La presse bouillonne, la plume s'envole

Auberge de jeunesse: la vie en communauté

Le 13 Mai 2015 à 17h04

«Tenez bon, plus que 29 marches avant la réception»: une inscription dans l'escalier de l'auberge de jeunesse Oki Doki à Varsovie, en Pologne. Crédit: M.-S.B.

Vu le prix d’une nuit d’hôtel, les baroudeurs au petit budget optent souvent pour les auberges de jeunesse.
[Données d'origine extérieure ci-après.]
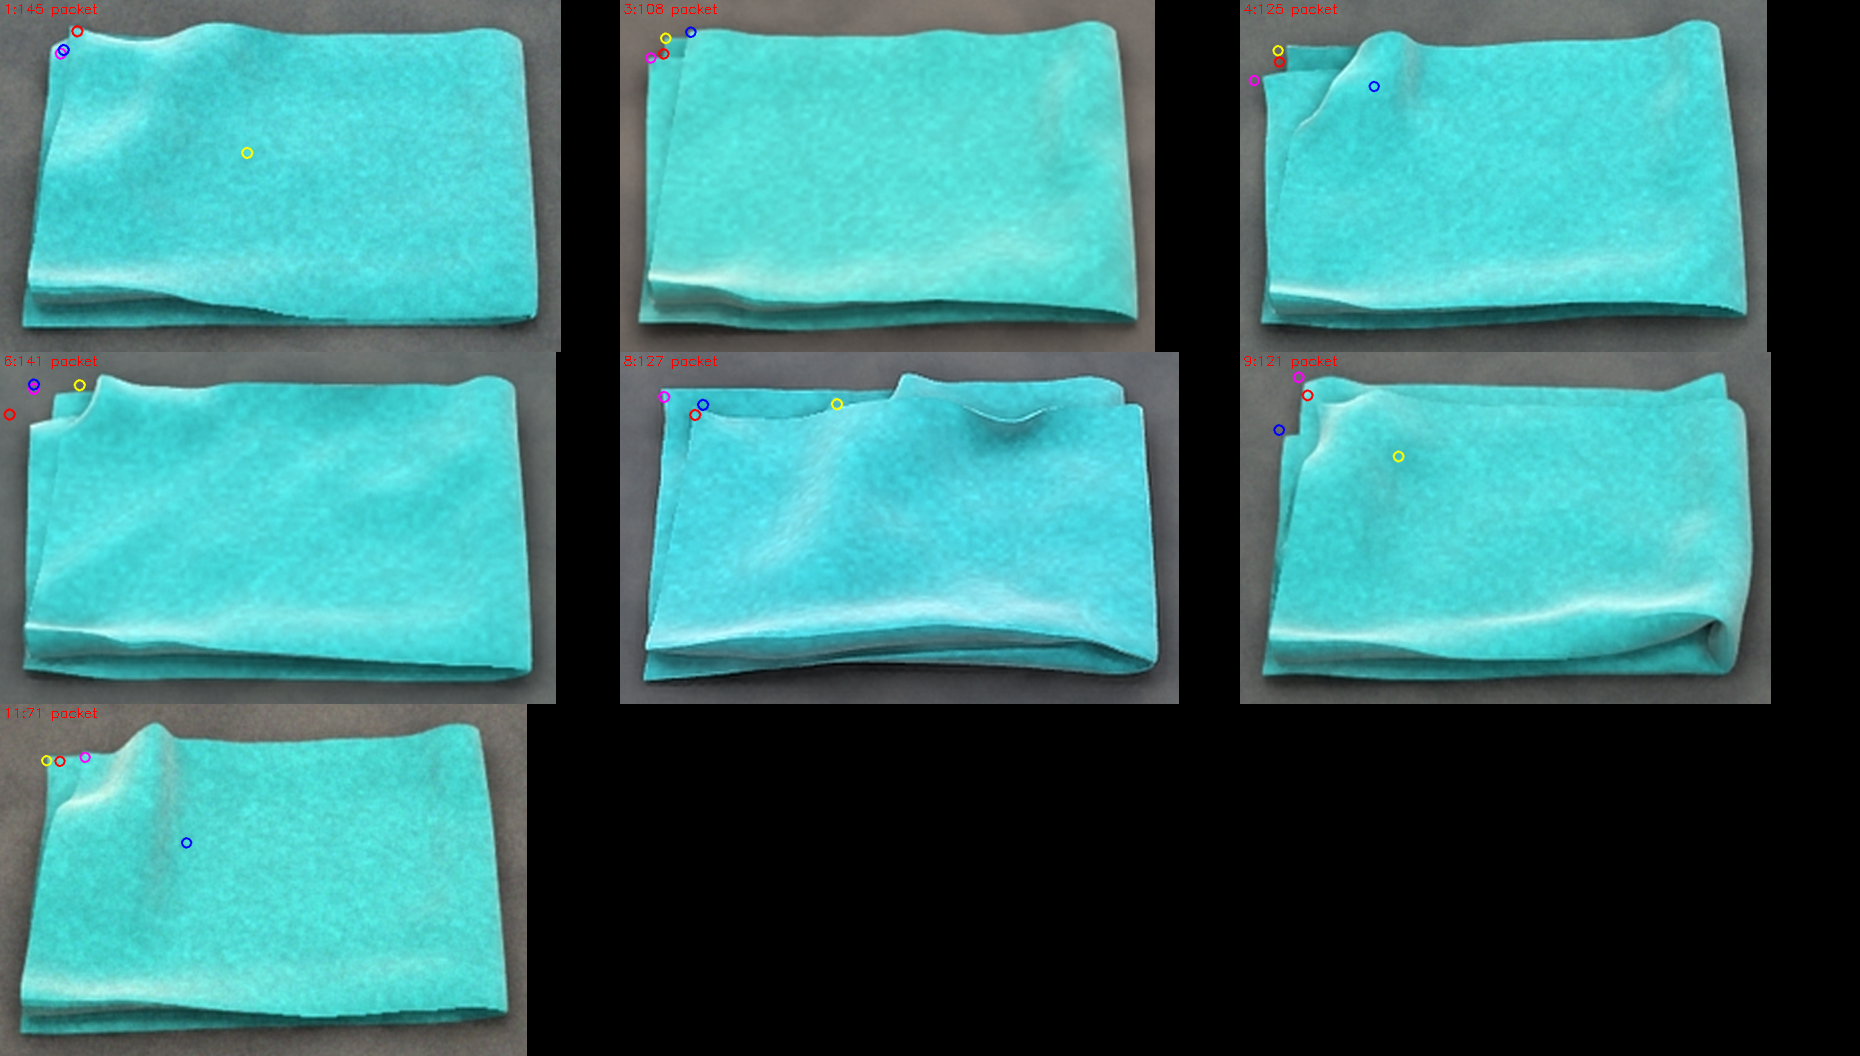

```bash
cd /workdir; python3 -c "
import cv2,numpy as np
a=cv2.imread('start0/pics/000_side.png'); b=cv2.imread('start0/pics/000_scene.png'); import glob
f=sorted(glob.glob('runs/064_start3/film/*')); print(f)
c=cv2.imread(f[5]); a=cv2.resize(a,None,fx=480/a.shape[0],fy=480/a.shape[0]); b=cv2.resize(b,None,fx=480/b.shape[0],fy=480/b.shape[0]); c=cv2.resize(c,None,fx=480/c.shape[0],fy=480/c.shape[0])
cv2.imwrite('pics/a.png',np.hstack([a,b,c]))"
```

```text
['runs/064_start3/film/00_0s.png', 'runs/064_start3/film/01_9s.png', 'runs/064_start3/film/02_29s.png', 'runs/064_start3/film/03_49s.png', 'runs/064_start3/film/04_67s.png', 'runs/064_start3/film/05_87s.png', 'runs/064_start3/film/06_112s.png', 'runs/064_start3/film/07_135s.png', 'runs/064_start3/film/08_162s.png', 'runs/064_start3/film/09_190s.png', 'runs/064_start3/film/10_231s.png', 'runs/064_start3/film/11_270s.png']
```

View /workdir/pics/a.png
Et l’ambiance est souvent bien plus chaleureuse! Il suffit juste de s’adapter aux joies de la vie en communauté…

A peine le pied posé sur le tarmac de l’aéroport de Varsovie, en Pologne, on réalise que, finalement, la doudoune n’était peut-être pas indispensable. Ce jour-là, il fait beau, presque chaud. Alors, mieux vaut en profiter pour visiter la ville, avant de se prélasser dans un parc. L’heure tourne, mais rien ne presse; il faut, paraît-il, absolument tester ce bar avant tout. Dans la soirée, un coup d’œil inquiet sur la montre annonce une évacuation d’urgence du comptoir: l’accueil de l’auberge de jeunesse, qui distribue les clefs des chambres, ferme à minuit. Pour atteindre la réception, il y a plusieurs étages à gravir. Avec le sac sur le dos, et la tête qui tourne un peu, la respiration s’essouffle rapidement. Comme pour réconforter les visiteurs, tous les quinze pas, un message est inscrit dans un coin d’une marche de l’escalier: «Tenez bon, plus que 29 marches avant la réception».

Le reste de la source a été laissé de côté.